AI-Powered In Vitro Assessment of Chemotherapy-Induced Peripheral Neuropathy
# Enhancing CIPN Prediction with AI and Microphysiological Systems
This study presents a novel method for predicting chemotherapy-induced peripheral neuropathy (CIPN) using a microphysiological system (MPS) and deep learning-based image analysis of neuronal soma and axons.
Shape of the microphysiological system (MPS) and the process for dataset processing and artificial intelligence (AI) analysis for deep learning: (A) MPS with (a) an overview; (b) Magnified view of a single channel. Scale bar = 8 mm; (c) Schematic of cultivation. (B) Dataset processing and AI analysis scheme for the cell seeding area. Scale bar = 200 μm. (C) Dataset processing and AI analysis scheme for the neuronal protrusion extension area. Scale bar = 200 μm.

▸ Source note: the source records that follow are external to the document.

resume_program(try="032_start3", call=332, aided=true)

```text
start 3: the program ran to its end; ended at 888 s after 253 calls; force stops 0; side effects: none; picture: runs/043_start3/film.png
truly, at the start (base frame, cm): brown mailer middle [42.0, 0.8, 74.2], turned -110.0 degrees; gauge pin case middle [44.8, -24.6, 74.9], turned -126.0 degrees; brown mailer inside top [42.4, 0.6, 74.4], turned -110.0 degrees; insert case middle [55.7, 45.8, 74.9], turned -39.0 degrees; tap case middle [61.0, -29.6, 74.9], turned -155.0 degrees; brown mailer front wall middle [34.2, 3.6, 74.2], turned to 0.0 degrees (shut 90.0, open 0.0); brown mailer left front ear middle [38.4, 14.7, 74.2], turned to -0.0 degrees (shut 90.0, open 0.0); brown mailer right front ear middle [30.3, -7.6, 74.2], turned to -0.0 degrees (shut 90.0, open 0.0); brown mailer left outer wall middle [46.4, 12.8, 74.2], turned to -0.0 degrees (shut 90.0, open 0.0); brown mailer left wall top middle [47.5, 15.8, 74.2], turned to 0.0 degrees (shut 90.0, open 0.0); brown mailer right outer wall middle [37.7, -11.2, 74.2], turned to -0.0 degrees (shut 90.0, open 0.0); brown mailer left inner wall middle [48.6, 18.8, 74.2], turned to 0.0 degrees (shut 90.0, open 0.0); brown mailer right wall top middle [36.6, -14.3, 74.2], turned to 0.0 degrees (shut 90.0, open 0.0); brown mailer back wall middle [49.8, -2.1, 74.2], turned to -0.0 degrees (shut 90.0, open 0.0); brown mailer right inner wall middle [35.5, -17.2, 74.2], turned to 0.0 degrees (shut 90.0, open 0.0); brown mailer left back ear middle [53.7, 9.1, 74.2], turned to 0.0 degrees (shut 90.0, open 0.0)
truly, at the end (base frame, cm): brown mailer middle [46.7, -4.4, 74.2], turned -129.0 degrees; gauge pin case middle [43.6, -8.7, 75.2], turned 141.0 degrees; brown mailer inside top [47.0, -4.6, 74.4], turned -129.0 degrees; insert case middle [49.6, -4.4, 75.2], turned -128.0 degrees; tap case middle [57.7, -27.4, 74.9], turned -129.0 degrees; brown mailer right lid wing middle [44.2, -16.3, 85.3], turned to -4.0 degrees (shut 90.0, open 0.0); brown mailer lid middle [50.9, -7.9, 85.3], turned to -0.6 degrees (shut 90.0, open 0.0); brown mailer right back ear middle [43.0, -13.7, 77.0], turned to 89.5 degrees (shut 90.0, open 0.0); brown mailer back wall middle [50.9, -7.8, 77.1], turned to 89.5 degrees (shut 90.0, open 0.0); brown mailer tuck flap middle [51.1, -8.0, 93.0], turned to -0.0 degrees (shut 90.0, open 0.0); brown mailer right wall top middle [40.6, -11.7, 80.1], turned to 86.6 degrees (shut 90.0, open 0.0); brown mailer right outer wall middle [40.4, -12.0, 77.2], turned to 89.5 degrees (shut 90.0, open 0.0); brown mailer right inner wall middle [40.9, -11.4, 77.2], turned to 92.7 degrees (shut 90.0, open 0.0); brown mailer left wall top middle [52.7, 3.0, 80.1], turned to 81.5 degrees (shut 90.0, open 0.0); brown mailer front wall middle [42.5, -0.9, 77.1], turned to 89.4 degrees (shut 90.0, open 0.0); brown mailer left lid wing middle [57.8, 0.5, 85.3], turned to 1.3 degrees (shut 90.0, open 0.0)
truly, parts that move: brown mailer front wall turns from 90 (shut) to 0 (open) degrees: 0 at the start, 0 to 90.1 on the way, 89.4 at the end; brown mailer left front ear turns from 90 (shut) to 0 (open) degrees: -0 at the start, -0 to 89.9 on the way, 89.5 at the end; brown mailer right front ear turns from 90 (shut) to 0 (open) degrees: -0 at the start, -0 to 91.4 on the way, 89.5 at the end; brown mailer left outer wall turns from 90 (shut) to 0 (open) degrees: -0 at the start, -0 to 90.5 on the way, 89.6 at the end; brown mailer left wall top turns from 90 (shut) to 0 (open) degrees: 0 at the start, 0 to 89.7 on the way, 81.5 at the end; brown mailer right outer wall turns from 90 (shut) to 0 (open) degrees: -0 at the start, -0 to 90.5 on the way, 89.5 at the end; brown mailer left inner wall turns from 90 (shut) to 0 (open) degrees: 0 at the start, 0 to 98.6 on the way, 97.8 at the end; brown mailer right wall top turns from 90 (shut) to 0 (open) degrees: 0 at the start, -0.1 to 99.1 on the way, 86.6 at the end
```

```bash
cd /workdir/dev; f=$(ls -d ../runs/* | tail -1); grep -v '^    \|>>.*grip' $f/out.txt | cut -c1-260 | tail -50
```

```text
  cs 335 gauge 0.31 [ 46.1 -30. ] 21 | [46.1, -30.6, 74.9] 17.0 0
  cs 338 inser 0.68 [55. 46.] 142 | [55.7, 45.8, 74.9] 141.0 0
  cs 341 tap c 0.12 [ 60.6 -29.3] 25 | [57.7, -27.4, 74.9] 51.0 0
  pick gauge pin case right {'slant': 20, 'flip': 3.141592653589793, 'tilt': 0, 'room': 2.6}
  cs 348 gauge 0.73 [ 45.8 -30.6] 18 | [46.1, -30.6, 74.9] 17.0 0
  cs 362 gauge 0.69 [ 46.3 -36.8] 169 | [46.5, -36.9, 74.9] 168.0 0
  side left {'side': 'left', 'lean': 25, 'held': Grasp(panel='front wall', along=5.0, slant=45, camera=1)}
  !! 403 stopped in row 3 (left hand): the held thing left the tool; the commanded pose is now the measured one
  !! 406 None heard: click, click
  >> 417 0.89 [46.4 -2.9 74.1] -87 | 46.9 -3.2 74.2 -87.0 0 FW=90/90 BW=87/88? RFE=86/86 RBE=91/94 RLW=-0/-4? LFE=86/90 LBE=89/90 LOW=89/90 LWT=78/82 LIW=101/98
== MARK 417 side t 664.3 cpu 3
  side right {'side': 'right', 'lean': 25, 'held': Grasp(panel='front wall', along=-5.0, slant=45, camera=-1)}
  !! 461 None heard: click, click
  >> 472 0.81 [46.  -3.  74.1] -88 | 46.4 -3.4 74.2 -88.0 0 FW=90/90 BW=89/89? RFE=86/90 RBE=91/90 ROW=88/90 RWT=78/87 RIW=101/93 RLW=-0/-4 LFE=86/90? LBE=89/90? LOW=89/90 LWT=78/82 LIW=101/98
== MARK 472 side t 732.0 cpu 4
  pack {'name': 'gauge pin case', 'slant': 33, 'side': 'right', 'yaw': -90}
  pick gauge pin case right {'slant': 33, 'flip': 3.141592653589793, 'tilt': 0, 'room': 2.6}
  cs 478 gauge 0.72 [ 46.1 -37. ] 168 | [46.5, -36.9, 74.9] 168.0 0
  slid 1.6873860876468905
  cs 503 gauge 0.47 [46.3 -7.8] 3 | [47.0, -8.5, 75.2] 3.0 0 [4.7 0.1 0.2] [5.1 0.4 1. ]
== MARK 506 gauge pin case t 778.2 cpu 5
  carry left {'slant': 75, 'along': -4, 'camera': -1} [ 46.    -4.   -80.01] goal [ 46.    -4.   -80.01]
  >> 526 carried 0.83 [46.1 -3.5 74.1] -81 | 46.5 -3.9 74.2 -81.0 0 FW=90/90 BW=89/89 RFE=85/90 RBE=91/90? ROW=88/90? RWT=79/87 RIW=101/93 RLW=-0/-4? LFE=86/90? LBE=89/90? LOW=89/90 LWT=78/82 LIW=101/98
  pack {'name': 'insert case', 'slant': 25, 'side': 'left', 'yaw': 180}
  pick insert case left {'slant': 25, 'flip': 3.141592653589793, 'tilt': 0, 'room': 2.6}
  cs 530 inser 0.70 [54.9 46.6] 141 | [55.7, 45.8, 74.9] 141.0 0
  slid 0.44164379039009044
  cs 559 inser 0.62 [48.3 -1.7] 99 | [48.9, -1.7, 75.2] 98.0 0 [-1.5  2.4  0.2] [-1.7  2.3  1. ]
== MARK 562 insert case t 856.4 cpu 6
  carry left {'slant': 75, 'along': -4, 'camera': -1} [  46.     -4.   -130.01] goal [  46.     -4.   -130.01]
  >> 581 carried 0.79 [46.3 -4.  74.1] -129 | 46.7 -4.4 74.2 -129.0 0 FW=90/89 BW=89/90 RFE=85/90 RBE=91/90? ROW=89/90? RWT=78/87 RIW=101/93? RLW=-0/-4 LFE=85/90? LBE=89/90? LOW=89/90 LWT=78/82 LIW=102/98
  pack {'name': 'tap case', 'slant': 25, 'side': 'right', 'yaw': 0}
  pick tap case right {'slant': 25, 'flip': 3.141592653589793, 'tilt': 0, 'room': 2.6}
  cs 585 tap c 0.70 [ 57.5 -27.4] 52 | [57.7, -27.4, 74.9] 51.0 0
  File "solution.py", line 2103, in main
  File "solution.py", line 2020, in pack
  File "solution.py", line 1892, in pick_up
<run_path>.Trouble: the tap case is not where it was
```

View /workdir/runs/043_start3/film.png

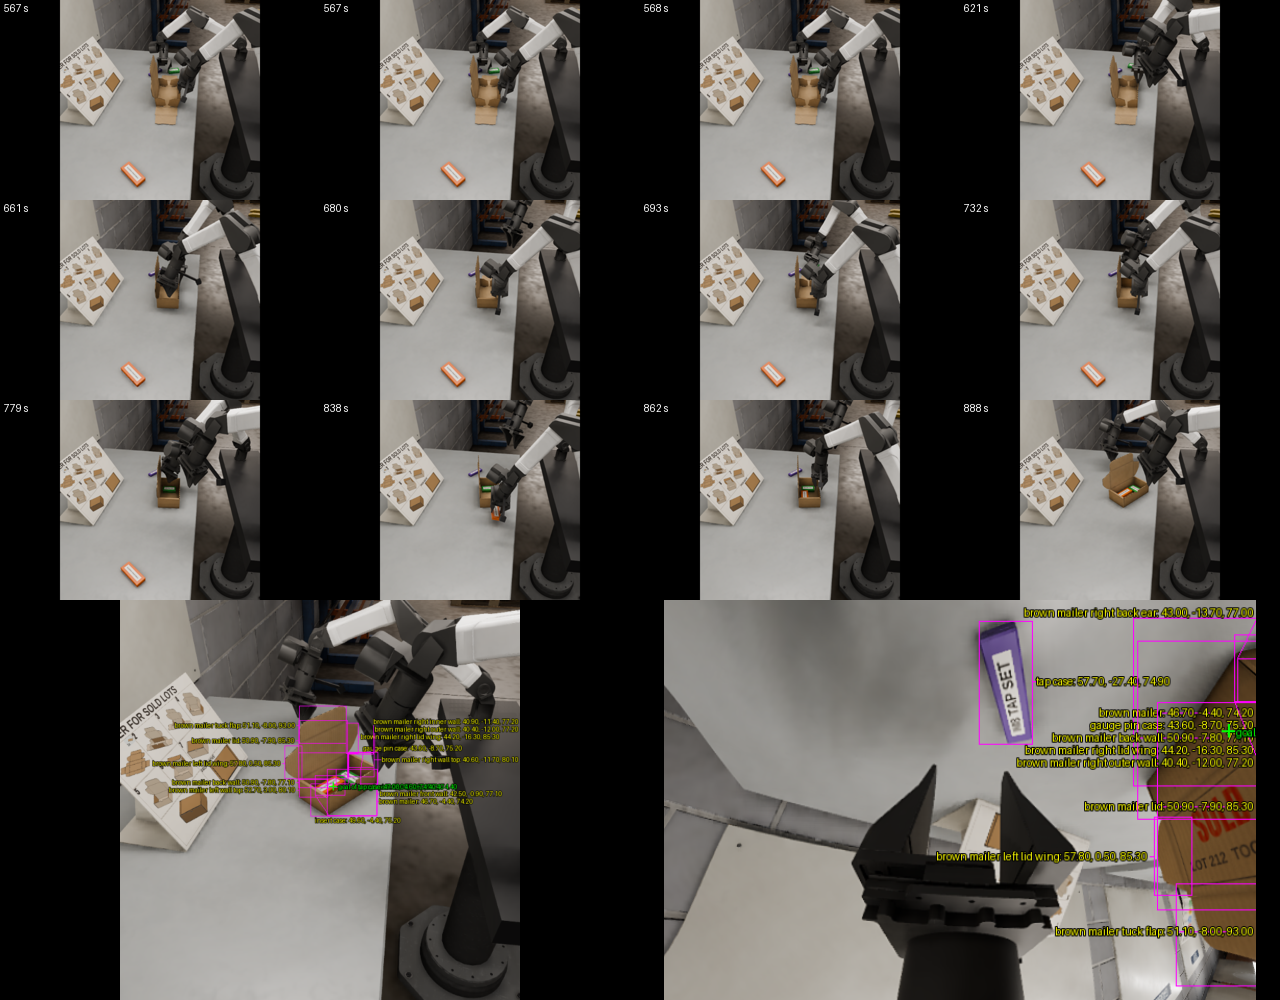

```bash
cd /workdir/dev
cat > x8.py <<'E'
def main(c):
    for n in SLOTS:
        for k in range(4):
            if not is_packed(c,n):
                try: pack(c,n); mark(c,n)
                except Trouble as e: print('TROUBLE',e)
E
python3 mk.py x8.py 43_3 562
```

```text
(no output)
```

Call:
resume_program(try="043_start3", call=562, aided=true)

Representative β-Tubulin immunofluorescence images in the microfluidic device after drug administration. To verify the response to the compounds, rat dorsal root ganglion (DRG) neurons were cultured on the MPS device, exposed to the compound on day 14, and immunostaining images were taken 24 h later. The compounds used included DMSO as a vehicle, sucrose as a negative compound, paclitaxel and vincristine as anticancer drugs that cause axonal damage, and oxaliplatin, which induces somatic cell damage. Additionally, bortezomib, a proteasome inhibitor reported to cause chemotherapy-induced peripheral neuropathy (CIPN), and suramin, an antiparasitic drug with antitumor effects known to cause myelin damage, were selected as test compounds: (A) Representative local immunofluorescence images of soma. From left: DMSO 0.1% and sucrose at 10 µM. Paclitaxel at 0.1 µM and paclitaxel at 1 µM. Vincristine at 0.003 µM and vincristine at 0.03 µM. Oxaliplatin at 10 µM and oxaliplatin at 100 µM. Suramin at 10 µM and suramin at 100 µM. Bortezomib at 0.01 µM. Scale bar = 20 μm. (B) Representative local immunofluorescence images of axons. From left: DMSO 0.1% and sucrose at 10 µM. Paclitaxel at 0.1 µM and paclitaxel at 1 µM. Vincristine at 0.003 µM and vincristine at 0.03 µM. Oxaliplatin at 10 µM and oxaliplatin at 100 µM. Suramin at 10 µM and suramin at 100 µM. Bortezomib at 0.01 µM. Scale bar = 200 μm.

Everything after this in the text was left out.